今までと違った練習とその成果をみるためでもある。
提案者は青学の竜崎先生だ。
「榊先生はいかがですか?」
「やるのもいいだろう」
「ええんとちゃいます?いい機会ですわ」
「……」
「では、賛成ということで…各部長への連絡、お願いします」
「チョイ待ち。ダブルスは2組、シングルスは3人…1人補欠でええんですか?」
「折角だ、先に3ゲームとったとしても最後までやらせよう」
榊も朔弥も了解の頷きをし、練習の場へと戻っていった。
〜榊が監督をしている手塚のグループでは…〜
「―――ということだ」
「分かりました。組み合わせはどうしますか?」
「指示する。今まで通りの練習で構わない」
「分かりました」
「うむ。では行ってよし」
お決まりのセリフで手塚に指示をする。
手塚は静かに一礼して練習に戻っていった。
〜竜崎が監督をしている跡部のグループでは…〜
「跡部、話がある。」
「…はい」
既に練習を始めている中、跡部は一人返事をして竜崎の元へ行く。
真剣な表情で先ほど話しあった明日の練習試合のことを話した。
「――…ということじゃ。今までの練習、発揮して来い」
「フッ 組み合わせは俺が決めさせてもらいます」
「良かろう。決まり次第報告しとくれ」
「わかりました」
「(手塚とはまた違った…しかししっかりしておる。さすが全部員をまとめる力を持つ男じゃ…)」
〜渡邊が監督をする幸村のグループでは…〜
「幸村〜、ちょいこっちきぃ」
お気楽な調子で幸村に声をかけ、手まねきをする。
肩にジャージを羽織り、組んでいた腕をほどいて呼ばれる方へ向かった。
ベンチに座っている渡邊は幸村と目を合わせるとニヤリ、とした笑みを見せて先ほどの差なしの内容を打ち明かした。
「――っちゅーことや」
「……で?」
教師と話をしているように感じさせない幸村の対応に渡邊は苦笑した。
溜息を零す幸村は渡邊から視線を外さない。
「組み合わせは自分たちで決めたらええ。」
「先生が決めなくていいんですか?」
「おん」
「はぁ…じゃあ決めたら報告します」
「よろしゅう」
ひらひらと手を振って、幸村を練習に戻させた。
〜朔弥が監督をする白石のグループでは…〜
他のグループと同様、リーダーとして動いている白石を呼ぶのではなく、全員の集合を呼び掛けた。
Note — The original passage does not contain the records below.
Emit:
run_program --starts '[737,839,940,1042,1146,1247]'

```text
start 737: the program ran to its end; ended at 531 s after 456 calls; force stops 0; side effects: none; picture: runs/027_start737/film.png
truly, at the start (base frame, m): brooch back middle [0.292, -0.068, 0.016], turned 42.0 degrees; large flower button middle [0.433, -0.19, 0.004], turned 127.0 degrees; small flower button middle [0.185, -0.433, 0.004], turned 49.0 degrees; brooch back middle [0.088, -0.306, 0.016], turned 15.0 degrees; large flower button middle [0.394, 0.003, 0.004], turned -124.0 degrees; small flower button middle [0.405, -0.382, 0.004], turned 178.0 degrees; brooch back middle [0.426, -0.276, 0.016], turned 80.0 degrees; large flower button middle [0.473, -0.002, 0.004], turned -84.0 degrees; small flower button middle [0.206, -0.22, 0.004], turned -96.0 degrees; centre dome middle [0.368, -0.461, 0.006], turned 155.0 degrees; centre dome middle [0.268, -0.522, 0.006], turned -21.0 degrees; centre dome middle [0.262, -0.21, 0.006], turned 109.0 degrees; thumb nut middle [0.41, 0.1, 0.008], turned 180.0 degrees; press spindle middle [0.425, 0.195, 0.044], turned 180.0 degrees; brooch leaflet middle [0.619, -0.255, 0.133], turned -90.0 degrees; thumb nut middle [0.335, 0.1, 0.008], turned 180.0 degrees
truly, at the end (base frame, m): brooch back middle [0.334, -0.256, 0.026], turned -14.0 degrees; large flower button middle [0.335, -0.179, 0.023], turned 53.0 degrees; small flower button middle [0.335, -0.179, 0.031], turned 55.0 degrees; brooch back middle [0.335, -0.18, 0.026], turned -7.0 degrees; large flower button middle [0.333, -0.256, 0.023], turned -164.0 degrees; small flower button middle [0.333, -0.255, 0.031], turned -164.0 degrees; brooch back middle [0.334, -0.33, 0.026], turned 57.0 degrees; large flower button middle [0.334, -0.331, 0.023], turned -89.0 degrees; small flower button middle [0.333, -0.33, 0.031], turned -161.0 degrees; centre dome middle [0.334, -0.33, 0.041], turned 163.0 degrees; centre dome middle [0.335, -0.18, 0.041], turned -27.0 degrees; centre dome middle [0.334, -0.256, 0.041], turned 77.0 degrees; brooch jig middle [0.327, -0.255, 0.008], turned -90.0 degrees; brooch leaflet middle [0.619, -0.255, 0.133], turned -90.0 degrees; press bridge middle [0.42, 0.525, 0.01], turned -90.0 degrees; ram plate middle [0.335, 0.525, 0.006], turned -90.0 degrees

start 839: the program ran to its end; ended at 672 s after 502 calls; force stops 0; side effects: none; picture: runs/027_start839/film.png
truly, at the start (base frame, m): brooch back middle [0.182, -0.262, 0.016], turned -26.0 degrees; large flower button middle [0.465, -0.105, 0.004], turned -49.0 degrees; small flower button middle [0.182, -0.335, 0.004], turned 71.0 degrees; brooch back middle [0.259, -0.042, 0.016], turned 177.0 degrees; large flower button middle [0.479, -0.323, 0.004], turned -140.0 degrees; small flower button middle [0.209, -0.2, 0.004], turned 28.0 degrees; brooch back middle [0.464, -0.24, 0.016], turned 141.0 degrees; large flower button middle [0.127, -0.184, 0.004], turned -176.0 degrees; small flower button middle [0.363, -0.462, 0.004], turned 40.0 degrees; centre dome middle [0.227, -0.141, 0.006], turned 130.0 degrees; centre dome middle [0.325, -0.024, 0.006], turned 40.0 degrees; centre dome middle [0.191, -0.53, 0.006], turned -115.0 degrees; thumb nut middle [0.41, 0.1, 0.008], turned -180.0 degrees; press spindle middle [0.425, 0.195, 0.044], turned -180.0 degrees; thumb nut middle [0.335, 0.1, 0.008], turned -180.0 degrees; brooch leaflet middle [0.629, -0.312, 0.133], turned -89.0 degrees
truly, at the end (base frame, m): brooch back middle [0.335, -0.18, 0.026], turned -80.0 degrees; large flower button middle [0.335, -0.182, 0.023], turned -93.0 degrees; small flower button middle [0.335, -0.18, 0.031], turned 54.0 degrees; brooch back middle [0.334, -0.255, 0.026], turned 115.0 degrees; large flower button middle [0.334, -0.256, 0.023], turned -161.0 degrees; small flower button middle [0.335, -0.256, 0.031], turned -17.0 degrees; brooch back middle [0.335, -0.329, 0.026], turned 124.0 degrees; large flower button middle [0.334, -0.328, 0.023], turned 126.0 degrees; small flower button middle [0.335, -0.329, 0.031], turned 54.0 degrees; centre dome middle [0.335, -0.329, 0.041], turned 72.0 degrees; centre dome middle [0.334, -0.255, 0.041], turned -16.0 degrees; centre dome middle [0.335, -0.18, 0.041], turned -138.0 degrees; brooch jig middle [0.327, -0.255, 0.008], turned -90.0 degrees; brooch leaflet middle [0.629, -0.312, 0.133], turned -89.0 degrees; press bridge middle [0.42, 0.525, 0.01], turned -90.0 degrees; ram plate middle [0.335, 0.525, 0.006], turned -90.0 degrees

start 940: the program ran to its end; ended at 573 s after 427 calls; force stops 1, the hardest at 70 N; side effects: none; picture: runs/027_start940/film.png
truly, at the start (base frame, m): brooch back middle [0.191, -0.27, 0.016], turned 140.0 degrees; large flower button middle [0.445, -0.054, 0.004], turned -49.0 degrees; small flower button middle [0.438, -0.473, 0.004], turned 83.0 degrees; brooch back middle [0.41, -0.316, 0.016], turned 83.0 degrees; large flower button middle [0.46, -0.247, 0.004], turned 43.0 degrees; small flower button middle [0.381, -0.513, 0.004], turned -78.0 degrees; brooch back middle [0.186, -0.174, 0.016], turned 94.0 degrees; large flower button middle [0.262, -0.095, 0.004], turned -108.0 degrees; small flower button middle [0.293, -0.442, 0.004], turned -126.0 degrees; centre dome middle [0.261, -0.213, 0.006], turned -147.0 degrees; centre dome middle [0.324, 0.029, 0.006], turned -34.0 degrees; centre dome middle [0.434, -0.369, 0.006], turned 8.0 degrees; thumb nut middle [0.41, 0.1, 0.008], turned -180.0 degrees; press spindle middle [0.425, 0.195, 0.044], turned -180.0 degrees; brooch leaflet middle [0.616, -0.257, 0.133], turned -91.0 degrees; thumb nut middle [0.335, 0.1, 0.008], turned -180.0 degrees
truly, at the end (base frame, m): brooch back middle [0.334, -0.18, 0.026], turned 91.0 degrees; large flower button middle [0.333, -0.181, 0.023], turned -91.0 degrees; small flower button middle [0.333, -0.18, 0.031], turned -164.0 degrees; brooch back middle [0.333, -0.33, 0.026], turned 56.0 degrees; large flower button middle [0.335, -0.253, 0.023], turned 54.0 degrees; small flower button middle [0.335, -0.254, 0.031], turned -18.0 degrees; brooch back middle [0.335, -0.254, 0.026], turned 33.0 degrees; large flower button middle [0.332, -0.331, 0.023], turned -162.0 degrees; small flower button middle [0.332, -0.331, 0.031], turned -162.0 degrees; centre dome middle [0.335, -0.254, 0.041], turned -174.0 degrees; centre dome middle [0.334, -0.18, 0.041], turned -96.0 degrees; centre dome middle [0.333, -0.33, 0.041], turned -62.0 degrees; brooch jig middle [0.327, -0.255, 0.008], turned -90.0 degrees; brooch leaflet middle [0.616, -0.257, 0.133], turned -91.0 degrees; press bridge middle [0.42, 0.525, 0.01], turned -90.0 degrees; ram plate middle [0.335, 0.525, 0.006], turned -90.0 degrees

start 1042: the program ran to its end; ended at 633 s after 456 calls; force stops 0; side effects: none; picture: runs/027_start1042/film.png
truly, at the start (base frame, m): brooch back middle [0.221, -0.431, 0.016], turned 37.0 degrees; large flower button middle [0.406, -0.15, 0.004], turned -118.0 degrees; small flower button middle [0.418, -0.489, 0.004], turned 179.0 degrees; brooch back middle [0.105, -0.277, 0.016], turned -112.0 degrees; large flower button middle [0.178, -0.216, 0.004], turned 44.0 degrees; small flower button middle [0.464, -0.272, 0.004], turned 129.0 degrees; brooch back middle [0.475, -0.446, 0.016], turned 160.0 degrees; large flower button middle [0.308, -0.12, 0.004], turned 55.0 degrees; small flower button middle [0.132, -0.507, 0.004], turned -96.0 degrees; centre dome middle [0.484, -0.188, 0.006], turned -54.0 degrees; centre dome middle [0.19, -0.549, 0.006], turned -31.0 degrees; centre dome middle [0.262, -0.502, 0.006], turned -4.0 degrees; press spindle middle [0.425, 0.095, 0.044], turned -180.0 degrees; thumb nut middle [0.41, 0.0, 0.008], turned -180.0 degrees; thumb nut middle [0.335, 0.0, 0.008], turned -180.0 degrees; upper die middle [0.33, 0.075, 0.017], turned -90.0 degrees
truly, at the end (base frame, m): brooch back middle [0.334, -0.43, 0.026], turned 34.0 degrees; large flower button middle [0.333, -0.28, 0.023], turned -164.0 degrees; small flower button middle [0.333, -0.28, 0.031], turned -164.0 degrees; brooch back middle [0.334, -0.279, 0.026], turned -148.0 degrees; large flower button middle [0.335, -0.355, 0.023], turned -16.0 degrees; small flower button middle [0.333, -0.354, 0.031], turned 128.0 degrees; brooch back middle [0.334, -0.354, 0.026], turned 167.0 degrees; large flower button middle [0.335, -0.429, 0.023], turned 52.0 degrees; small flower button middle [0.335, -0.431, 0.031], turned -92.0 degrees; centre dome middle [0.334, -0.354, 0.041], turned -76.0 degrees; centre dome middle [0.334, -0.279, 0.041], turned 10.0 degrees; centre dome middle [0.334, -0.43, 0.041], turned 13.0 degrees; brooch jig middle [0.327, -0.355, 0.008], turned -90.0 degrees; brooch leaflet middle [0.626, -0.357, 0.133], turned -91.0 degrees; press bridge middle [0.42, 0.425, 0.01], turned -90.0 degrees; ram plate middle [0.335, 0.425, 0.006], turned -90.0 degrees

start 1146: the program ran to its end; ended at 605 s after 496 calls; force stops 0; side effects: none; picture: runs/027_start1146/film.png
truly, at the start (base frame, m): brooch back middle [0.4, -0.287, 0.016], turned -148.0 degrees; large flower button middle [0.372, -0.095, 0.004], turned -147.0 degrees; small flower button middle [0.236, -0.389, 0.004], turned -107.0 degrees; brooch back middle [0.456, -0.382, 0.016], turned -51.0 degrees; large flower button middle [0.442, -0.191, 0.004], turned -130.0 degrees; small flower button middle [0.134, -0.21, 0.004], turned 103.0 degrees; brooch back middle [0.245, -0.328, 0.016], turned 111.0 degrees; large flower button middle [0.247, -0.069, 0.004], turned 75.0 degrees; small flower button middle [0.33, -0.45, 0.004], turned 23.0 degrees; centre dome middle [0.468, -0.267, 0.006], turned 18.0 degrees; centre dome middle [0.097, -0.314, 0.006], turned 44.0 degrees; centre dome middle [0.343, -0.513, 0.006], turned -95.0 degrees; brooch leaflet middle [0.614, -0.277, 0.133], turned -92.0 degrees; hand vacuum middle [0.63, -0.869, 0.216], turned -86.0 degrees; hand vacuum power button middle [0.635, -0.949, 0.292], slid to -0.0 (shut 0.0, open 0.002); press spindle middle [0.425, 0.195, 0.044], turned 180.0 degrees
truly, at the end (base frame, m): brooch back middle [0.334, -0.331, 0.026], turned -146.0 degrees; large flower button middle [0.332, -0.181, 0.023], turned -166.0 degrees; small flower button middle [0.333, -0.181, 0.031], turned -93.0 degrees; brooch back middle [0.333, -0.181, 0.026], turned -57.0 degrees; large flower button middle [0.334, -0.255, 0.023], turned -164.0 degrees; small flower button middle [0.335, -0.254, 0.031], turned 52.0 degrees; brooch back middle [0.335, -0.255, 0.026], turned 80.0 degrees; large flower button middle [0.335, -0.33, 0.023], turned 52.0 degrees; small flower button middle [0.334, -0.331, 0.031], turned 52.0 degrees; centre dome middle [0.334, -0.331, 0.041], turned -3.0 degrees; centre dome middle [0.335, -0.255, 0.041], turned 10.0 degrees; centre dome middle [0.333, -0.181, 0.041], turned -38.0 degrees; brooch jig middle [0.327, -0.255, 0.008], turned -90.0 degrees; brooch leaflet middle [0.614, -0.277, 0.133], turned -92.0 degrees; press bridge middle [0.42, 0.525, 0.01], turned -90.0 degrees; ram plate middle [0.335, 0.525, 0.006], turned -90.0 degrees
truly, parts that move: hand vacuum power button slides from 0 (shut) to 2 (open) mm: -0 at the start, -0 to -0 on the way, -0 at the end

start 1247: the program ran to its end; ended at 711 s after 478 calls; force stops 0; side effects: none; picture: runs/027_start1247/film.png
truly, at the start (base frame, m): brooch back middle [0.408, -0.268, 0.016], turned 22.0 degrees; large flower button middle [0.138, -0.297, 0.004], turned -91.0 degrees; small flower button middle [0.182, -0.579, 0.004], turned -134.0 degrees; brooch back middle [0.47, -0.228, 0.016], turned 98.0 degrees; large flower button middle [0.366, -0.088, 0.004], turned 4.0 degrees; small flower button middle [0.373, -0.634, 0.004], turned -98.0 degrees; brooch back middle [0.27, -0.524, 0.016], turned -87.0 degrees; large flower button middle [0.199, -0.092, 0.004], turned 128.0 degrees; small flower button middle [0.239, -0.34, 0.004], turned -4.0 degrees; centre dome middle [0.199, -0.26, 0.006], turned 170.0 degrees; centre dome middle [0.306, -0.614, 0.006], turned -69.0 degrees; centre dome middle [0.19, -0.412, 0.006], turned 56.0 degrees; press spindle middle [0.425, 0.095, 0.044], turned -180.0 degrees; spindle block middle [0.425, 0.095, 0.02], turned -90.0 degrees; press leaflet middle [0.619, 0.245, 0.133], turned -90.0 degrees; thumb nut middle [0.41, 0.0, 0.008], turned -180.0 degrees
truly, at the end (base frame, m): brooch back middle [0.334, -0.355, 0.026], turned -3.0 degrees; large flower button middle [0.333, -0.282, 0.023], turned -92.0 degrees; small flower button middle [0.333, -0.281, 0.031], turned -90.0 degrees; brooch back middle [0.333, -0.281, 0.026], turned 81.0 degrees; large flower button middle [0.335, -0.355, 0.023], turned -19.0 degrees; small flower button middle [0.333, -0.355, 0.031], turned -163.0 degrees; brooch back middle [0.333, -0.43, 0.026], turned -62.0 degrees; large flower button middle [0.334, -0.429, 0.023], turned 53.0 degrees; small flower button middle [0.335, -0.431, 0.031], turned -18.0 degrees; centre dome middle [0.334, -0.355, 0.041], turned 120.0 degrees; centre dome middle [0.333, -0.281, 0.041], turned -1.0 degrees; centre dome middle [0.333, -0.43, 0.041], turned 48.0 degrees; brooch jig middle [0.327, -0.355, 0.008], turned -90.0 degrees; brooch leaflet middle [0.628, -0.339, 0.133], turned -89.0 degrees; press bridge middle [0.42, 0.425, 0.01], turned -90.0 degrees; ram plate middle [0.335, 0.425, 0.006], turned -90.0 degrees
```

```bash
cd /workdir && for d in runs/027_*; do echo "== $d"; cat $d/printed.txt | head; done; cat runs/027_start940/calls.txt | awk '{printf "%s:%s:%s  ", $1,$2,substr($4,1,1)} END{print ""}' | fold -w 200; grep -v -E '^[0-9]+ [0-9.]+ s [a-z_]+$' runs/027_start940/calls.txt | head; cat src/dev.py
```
ロードが初日よりも幾分か早く終わったのもあり、全員が休憩に入っている。
「朔弥ちゃん、監督同士でなに話してたんや?」
「それを、今言う…」
ドリンクを飲みながら話の内容をすべて聞いているが、その中でも白石は真剣な表情で聞いていた。
今のこのグループ、つまり普段試合できない相手で試合できる。ということになる。
「おもしろそうっすね!」
「せやけど、誰と誰が組むんや?」
「確かに。それは僕も思うな…」
「朔弥のことじゃ。なんか考えがあるんじゃなか?」
「………」
「白石…。このあと、組み合わせの話するから…」
「おん」
「じゃあ、今日は…。ラリー100を3セット。ペナルティーは素振り100と外回り1周3分を5回」
「「「げ」」」
「……」
「「「了解……」」」
「忍足は、白石が戻るまで不二達と一緒に」
「了解や」
それぞれラケットを持ってコートに行く。
朔弥と白石はベンチに腰をおろして意見を出し合った。
誰がダブルスに出るのか。
バランスを考えないといけない。
また、相性も考慮しないと能力は発揮できないと考えて。
組み合わせが決まったのは、10分後のことだった。